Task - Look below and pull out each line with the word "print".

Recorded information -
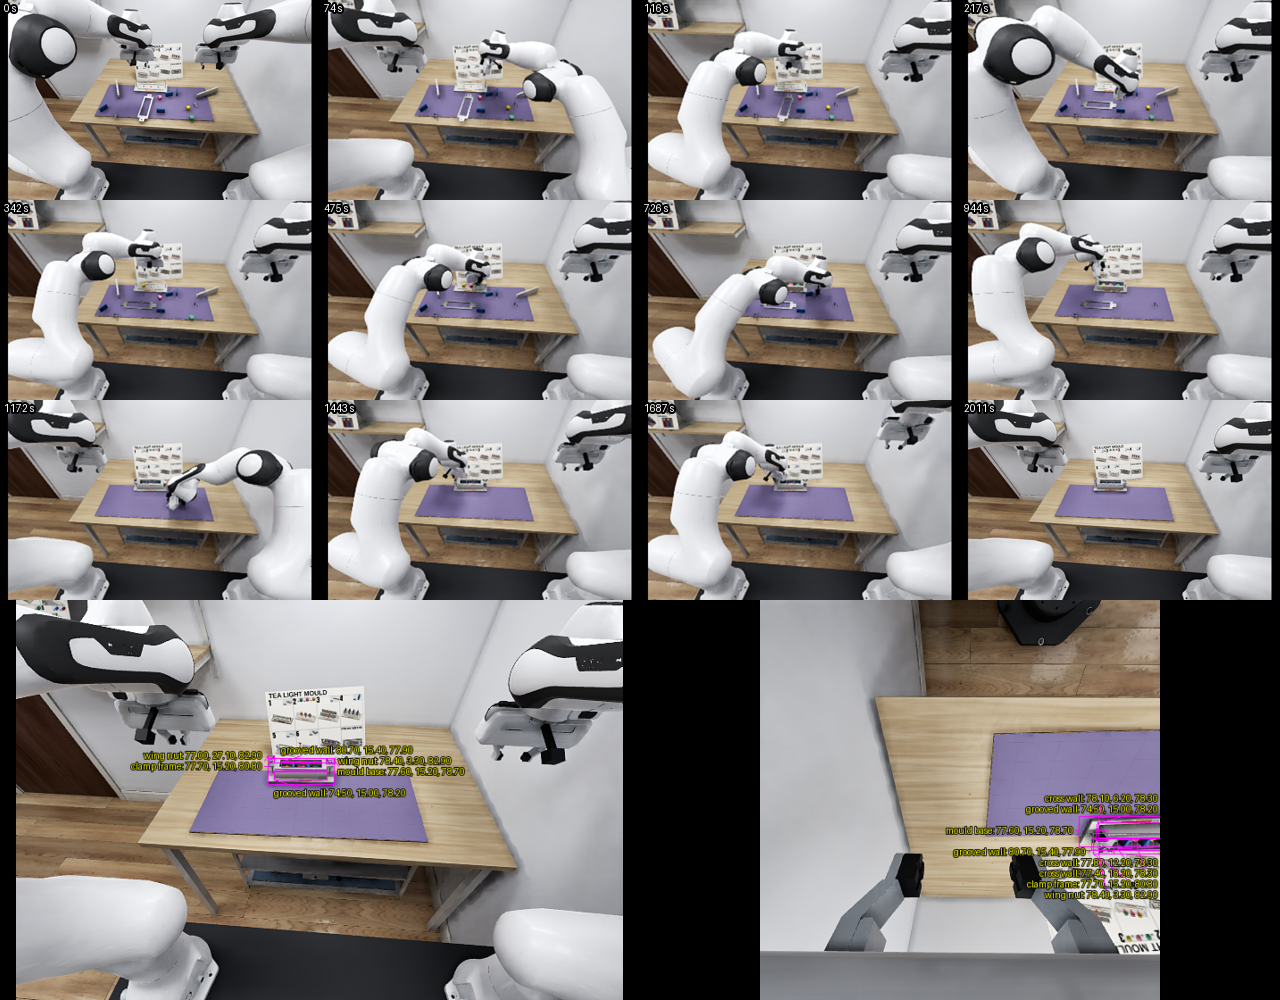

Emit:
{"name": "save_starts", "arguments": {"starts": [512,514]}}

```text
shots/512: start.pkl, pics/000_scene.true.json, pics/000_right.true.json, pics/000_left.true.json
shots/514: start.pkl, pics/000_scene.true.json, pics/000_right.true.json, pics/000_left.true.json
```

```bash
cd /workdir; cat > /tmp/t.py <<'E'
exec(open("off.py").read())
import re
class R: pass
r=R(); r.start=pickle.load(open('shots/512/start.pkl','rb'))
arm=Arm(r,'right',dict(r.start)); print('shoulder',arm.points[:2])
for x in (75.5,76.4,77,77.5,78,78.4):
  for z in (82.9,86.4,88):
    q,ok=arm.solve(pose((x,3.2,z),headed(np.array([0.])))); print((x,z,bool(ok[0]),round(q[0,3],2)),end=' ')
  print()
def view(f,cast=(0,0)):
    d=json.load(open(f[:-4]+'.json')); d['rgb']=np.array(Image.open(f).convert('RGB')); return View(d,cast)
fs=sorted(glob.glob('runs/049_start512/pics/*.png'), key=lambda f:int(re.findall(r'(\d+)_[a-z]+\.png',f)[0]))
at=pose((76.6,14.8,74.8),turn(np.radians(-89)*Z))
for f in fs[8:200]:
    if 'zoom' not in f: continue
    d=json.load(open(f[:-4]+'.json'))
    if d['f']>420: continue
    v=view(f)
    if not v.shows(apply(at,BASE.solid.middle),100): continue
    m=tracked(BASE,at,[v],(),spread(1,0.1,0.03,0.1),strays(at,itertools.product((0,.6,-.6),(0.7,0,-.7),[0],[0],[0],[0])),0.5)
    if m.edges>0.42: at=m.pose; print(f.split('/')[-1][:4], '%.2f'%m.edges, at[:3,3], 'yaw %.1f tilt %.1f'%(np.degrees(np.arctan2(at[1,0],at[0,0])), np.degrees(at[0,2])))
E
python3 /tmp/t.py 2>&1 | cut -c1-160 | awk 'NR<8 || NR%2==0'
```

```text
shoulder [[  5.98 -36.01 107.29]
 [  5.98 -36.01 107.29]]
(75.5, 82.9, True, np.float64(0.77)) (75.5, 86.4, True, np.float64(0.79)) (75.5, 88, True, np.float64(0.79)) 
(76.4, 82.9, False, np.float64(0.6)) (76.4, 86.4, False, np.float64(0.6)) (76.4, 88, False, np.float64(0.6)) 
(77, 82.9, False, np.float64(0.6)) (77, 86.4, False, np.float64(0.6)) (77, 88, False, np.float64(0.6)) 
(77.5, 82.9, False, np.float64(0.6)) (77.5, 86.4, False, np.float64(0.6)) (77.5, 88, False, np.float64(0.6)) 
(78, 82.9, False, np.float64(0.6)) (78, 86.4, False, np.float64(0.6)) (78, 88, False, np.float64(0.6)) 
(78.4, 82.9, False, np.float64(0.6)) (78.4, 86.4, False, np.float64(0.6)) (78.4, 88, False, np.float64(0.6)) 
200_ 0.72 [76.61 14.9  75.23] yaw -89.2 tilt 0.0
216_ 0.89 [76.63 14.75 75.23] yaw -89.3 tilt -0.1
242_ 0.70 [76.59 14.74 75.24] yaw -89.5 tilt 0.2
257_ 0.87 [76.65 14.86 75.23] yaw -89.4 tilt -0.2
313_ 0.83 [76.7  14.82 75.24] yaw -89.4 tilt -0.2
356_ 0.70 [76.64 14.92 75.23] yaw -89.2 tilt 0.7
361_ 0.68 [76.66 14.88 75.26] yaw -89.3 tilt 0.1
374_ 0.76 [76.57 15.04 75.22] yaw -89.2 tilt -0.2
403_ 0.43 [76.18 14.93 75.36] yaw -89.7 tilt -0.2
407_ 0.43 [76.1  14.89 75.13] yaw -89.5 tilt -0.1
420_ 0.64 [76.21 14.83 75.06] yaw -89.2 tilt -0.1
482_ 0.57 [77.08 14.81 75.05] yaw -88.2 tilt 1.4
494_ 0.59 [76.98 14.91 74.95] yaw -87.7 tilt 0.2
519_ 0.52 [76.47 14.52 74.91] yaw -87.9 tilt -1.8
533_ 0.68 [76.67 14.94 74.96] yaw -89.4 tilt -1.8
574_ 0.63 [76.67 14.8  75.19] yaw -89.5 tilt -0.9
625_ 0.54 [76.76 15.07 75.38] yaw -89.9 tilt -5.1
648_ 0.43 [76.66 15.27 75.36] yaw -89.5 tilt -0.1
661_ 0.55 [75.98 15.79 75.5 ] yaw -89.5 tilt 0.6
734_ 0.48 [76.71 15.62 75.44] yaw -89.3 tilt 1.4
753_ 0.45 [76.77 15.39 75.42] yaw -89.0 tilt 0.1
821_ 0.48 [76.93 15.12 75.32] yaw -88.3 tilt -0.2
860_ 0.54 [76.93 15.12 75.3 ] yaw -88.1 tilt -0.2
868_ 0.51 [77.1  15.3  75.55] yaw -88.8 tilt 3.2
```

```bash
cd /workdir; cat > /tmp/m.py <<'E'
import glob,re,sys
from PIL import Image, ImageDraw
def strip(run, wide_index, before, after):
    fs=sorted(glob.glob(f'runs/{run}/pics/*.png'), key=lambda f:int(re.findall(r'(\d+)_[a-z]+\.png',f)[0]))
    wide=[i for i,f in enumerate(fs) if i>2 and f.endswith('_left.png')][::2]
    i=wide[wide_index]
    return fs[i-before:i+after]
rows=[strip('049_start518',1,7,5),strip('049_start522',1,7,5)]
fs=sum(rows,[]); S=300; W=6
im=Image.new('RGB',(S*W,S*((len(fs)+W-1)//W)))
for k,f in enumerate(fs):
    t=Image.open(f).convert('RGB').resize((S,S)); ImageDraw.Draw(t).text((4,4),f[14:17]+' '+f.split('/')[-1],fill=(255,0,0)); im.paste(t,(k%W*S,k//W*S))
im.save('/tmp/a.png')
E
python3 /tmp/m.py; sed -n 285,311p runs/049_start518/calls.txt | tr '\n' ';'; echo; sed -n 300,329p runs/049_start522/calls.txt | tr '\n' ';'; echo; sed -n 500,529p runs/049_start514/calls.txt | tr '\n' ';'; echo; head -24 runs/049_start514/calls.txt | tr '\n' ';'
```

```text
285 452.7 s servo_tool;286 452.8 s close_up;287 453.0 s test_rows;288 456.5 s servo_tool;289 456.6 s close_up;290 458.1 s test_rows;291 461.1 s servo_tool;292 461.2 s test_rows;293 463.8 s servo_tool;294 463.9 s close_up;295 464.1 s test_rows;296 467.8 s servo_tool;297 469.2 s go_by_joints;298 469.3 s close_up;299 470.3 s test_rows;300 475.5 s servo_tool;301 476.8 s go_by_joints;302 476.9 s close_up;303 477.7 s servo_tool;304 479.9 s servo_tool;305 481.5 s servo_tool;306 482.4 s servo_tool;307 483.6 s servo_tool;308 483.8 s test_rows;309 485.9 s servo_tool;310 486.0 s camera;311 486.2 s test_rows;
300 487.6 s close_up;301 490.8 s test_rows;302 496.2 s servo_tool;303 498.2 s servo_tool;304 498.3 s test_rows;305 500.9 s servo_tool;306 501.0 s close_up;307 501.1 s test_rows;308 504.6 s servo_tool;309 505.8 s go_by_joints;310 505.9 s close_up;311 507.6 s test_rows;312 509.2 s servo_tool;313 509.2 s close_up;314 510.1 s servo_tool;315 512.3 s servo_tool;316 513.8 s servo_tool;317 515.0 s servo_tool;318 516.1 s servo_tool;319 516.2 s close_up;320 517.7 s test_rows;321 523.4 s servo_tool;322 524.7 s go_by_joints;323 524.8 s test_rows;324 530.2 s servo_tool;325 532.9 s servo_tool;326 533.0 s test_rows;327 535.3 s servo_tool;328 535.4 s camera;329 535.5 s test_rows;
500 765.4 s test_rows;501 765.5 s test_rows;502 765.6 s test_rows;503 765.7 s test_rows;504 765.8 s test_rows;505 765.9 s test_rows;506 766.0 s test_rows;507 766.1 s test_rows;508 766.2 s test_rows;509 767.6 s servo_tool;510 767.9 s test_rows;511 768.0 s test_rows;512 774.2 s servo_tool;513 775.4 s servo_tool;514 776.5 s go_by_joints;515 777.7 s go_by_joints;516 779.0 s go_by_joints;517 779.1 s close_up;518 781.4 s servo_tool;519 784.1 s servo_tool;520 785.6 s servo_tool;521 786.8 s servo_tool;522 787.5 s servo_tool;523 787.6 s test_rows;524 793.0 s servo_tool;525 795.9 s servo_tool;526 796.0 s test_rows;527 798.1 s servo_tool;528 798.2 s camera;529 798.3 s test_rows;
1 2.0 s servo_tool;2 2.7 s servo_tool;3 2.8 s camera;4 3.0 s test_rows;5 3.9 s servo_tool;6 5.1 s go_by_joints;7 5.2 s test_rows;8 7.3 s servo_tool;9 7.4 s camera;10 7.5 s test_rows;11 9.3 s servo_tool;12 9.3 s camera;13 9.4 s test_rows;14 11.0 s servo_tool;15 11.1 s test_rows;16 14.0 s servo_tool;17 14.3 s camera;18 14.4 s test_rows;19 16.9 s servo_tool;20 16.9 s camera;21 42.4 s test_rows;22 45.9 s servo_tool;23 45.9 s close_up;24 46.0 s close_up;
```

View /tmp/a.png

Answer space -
arm=Arm(r,'right',dict(r.start)); print('shoulder',arm.points[:2])
    q,ok=arm.solve(pose((x,3.2,z),headed(np.array([0.])))); print((x,z,bool(ok[0]),round(q[0,3],2)),end=' ')
  print()
    if m.edges>0.42: at=m.pose; print(f.split('/')[-1][:4], '%.2f'%m.edges, at[:3,3], 'yaw %.1f tilt %.1f'%(np.degrees(np.arctan2(at[1,0],at[0,0])), np.degrees(at[0,2])))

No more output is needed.